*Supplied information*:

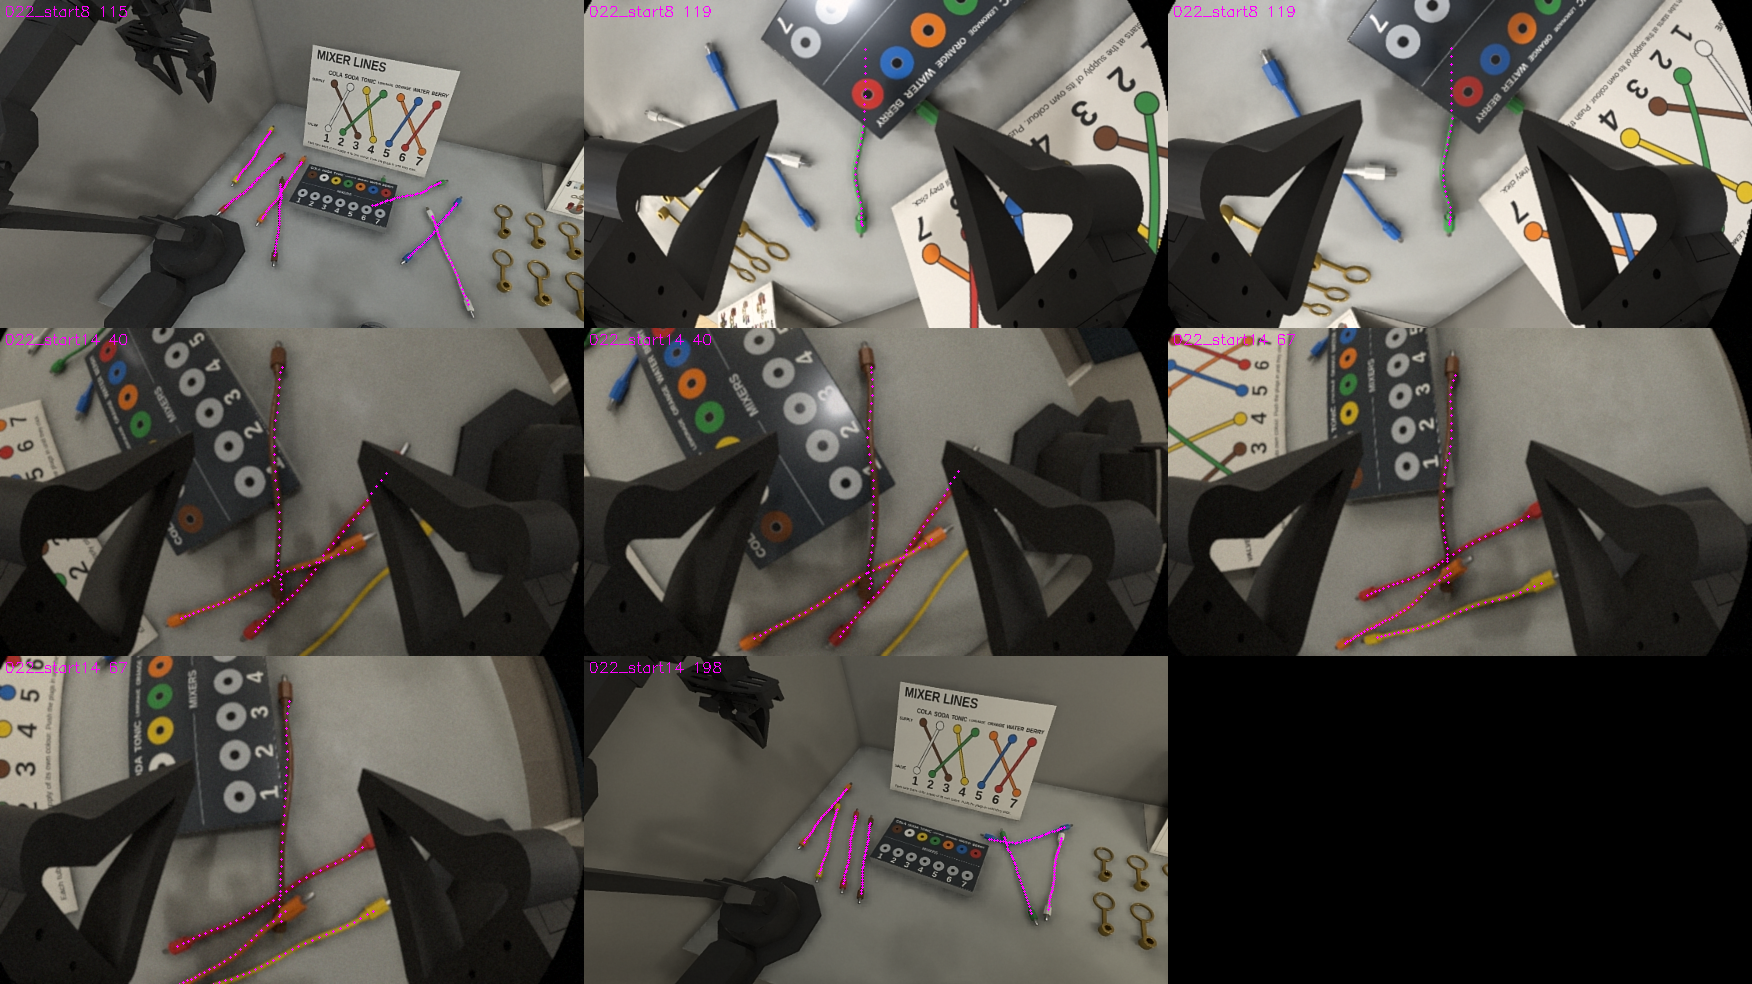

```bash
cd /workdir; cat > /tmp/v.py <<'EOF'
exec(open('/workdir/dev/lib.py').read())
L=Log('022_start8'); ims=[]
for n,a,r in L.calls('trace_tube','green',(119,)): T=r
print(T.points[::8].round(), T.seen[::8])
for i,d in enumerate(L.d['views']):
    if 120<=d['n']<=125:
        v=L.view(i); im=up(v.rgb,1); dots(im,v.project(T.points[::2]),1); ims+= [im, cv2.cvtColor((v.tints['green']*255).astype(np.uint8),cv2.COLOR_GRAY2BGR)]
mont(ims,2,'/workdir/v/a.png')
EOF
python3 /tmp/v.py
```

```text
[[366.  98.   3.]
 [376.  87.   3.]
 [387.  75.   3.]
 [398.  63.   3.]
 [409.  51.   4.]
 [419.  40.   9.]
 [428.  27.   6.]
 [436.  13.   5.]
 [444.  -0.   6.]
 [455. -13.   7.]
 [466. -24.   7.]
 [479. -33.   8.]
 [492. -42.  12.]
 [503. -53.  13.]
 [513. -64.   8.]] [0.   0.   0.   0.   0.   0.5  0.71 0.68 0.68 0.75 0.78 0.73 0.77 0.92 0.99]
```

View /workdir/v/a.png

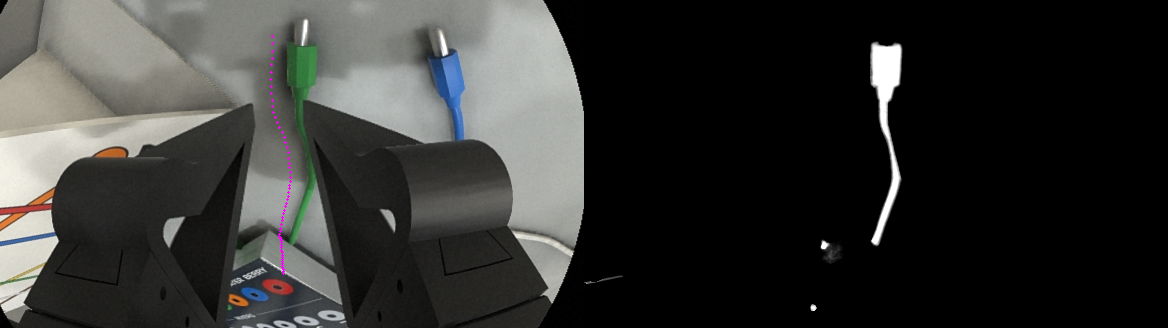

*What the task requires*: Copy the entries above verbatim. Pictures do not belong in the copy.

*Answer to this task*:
```bash
cd /workdir; cat > /tmp/v.py <<'EOF'
exec(open('/workdir/dev/lib.py').read())
L=Log('022_start8'); ims=[]
for n,a,r in L.calls('trace_tube','green',(119,)): T=r
print(T.points[::8].round(), T.seen[::8])
for i,d in enumerate(L.d['views']):
    if 120<=d['n']<=125:
        v=L.view(i); im=up(v.rgb,1); dots(im,v.project(T.points[::2]),1); ims+= [im, cv2.cvtColor((v.tints['green']*255).astype(np.uint8),cv2.COLOR_GRAY2BGR)]
mont(ims,2,'/workdir/v/a.png')
EOF
python3 /tmp/v.py
```

```text
[[366.  98.   3.]
 [376.  87.   3.]
 [387.  75.   3.]
 [398.  63.   3.]
 [409.  51.   4.]
 [419.  40.   9.]
 [428.  27.   6.]
 [436.  13.   5.]
 [444.  -0.   6.]
 [455. -13.   7.]
 [466. -24.   7.]
 [479. -33.   8.]
 [492. -42.  12.]
 [503. -53.  13.]
 [513. -64.   8.]] [0.   0.   0.   0.   0.   0.5  0.71 0.68 0.68 0.75 0.78 0.73 0.77 0.92 0.99]
```

View /workdir/v/a.png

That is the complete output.